When all the while, you knew she’d never let you; you knew she’d tell you, “Stay.”

They were never meant to be caught; they are not the ones you will pin down with promises of love and ever-afters, with rooms stuffed full of things and pillows upon which you’ll touch your foreheads close together and plan out your one-days in midnight whispers. They see tomorrow as a challenge, as an open sky for them to fall into that has no end in sight; they have recurring dreams of mountain trails leading straight into the sun. They only love the things that set them free: running barefoot with the wind at their backs; practicing yoga on an ocean cliff; digging for oysters in the hope of uncovering a pearl to string around their neck and add the only bit of gravity to their airborne frame.

And yet, when you meet her — when you put your fingertips against her face — you will feel your whole life change in an instant, feel the heat rise through your body and make you dizzy with the unprecedented realization that you have found something rare, something you’d give your life to keep close. You look into her bluegreenwildfire eyes and know that you will never want something more than you want her, and you wrestle with the panic of how to not lose her, all the while knowing that to hold her is to grapple with the wind.

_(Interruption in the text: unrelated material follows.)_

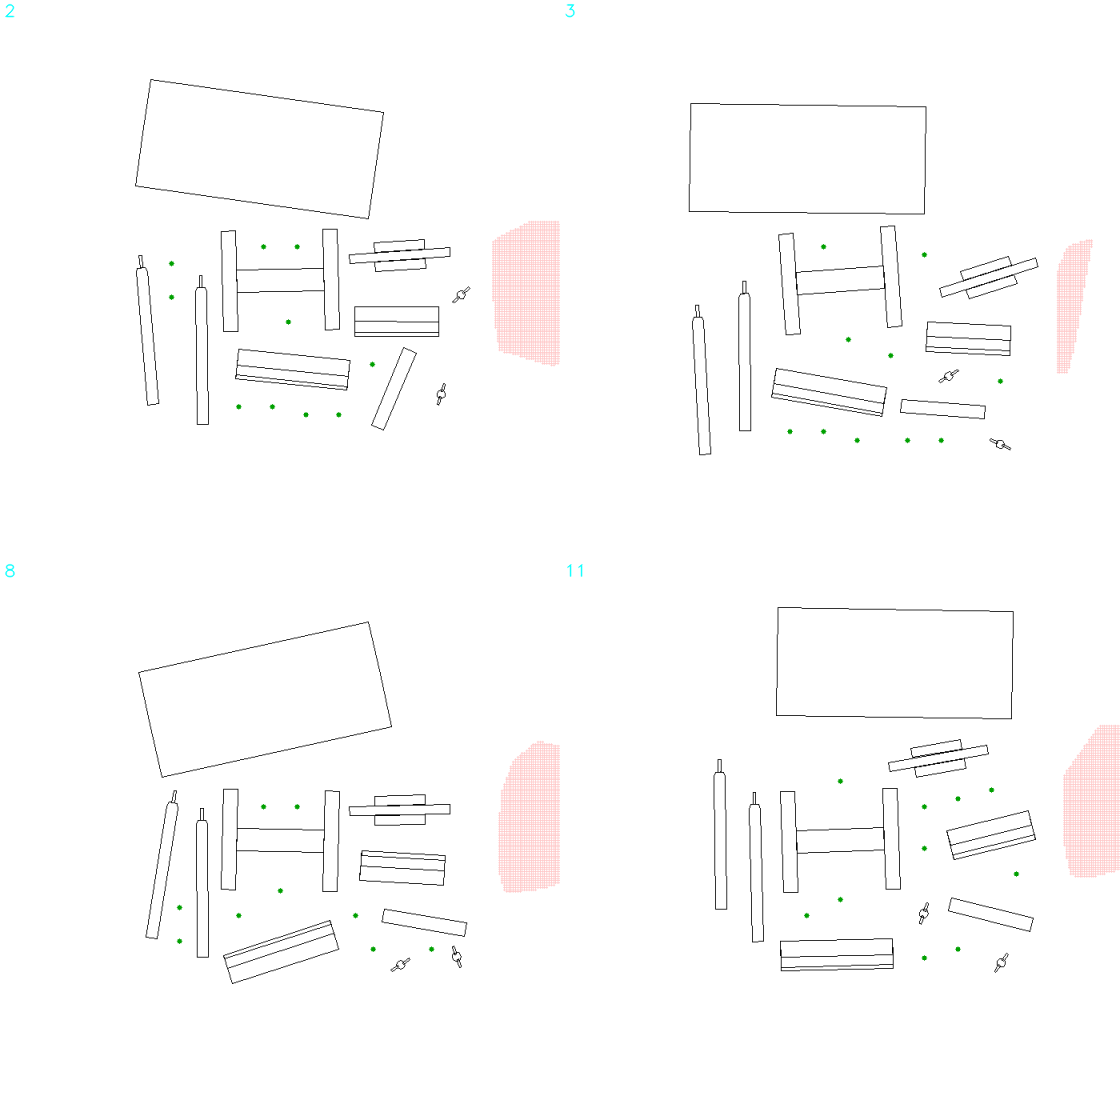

But maybe — just maybe — if you wordlessly let her go, you will find her in the end, where all the unknown roads of this quiet earth must surely lead. Perhaps you will be the one she remembers when the winds blow cold and she learns to look behind her, from her place among the mountains or a shore where she shakes sand out of her hair; perhaps her wandering feet will lead her unconsciously back to your door, which you never locked again after the day you saw her face. And rather than settle down beside you in your square of land, she will pull you to your feet and take you with her.

And you will have never had a choice.